In Malaysia, gold prices have decreased, based on the latest compiled data available

by VT Markets
/
Jan 16, 2026

Gold Prices As A Safe Haven

Gold prices in Malaysia fell on Friday, according to FXStreet data. The price per gram was MYR 599.96, down from MYR 600.89 on Thursday.

Prices also decreased to MYR 6,997.95 per tola, from MYR 7,008.68 previously. The price for a Troy Ounce stood at MYR 18,660.88.

FXStreet calculates Malaysia’s Gold prices by converting international prices into local currency and updating them daily. Prices might vary slightly from local rates as they are primarily for reference.

Gold, apart from being used for jewellery, is seen as a safe-haven asset during turbulent economic times. It is utilised as a hedge against inflation, offering stability that doesn’t depend on a specific government.

Central banks are major purchasers of Gold to bolster their economies. They added 1,136 tonnes worth $70 billion to reserves in 2022, reaching a record high.

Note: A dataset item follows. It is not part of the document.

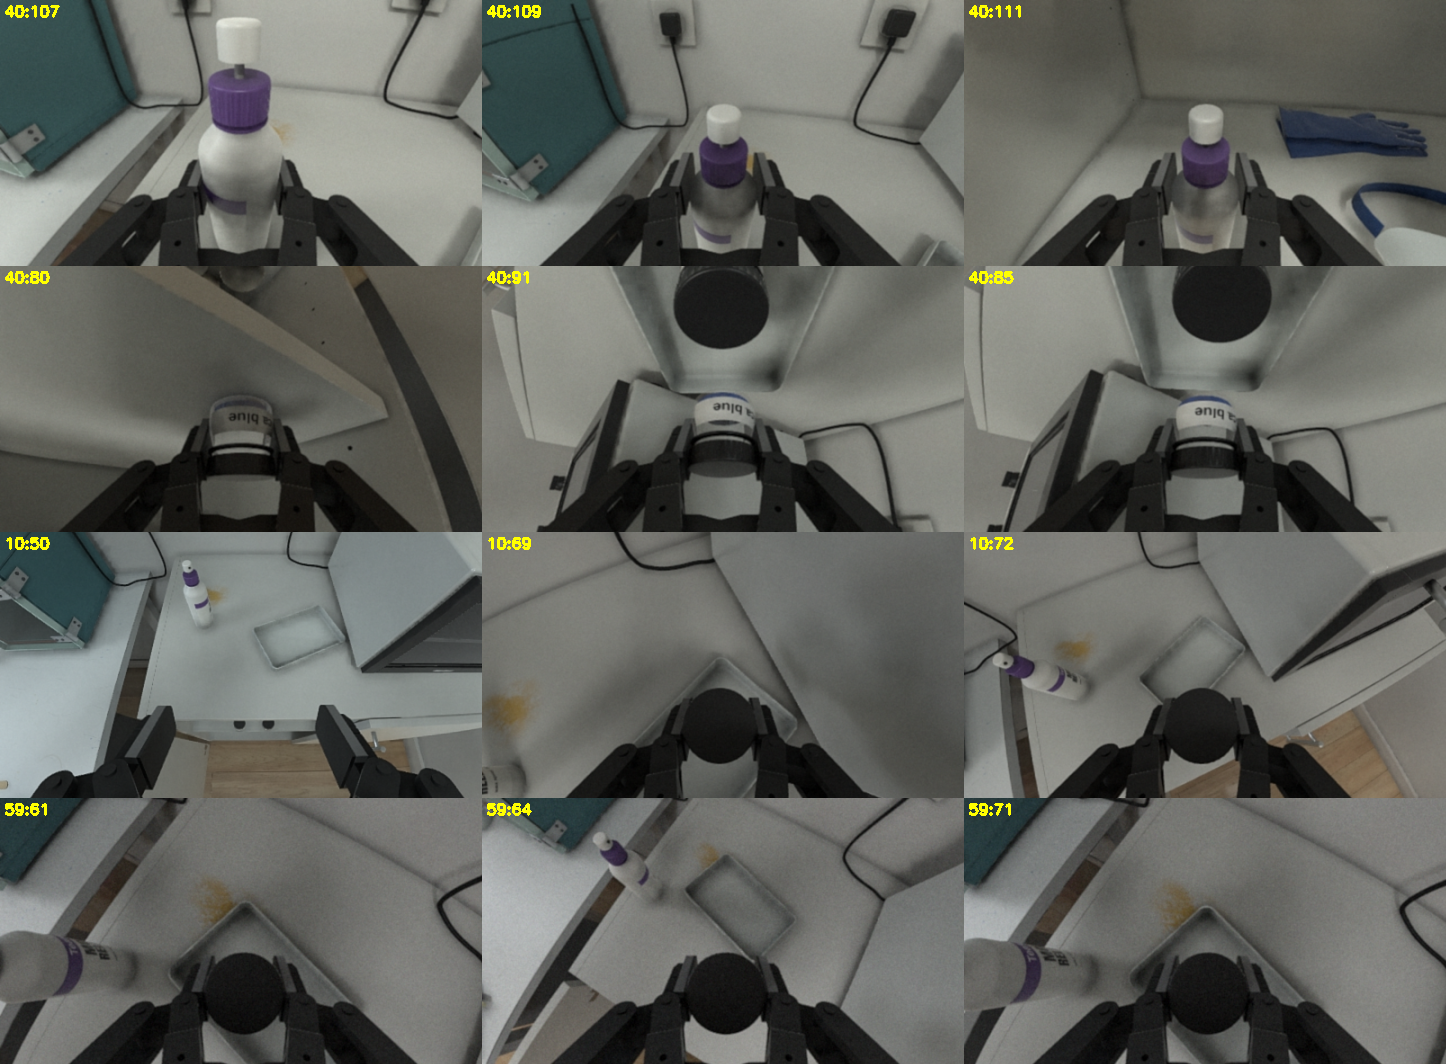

Gold often inversely correlates with the US Dollar and Treasuries. A weaker Dollar may cause Gold prices to rise, while a stronger Dollar can keep them lower.

Strategies For Market Volatility

Economic instability can drive up Gold prices given its status as a safe-haven asset. Lower interest rates typically increase Gold’s allure, while higher rates tend to decrease it.

We are seeing a minor dip in the gold price, but this is just daily noise against a much larger backdrop. The precious metal’s real value comes from its inverse relationship with the US Dollar, which has been strengthening on recent economic data. This dynamic is creating tension in the market that we need to watch carefully.

The key factor remains central bank policy, particularly from the US Federal Reserve. After the slightly higher-than-expected US inflation report for December 2025, which clocked in at 2.9%, the market is now pricing in a slower pace of interest rate cuts for this year. This expectation of higher rates for longer is providing a headwind for gold, as it is a non-yielding asset.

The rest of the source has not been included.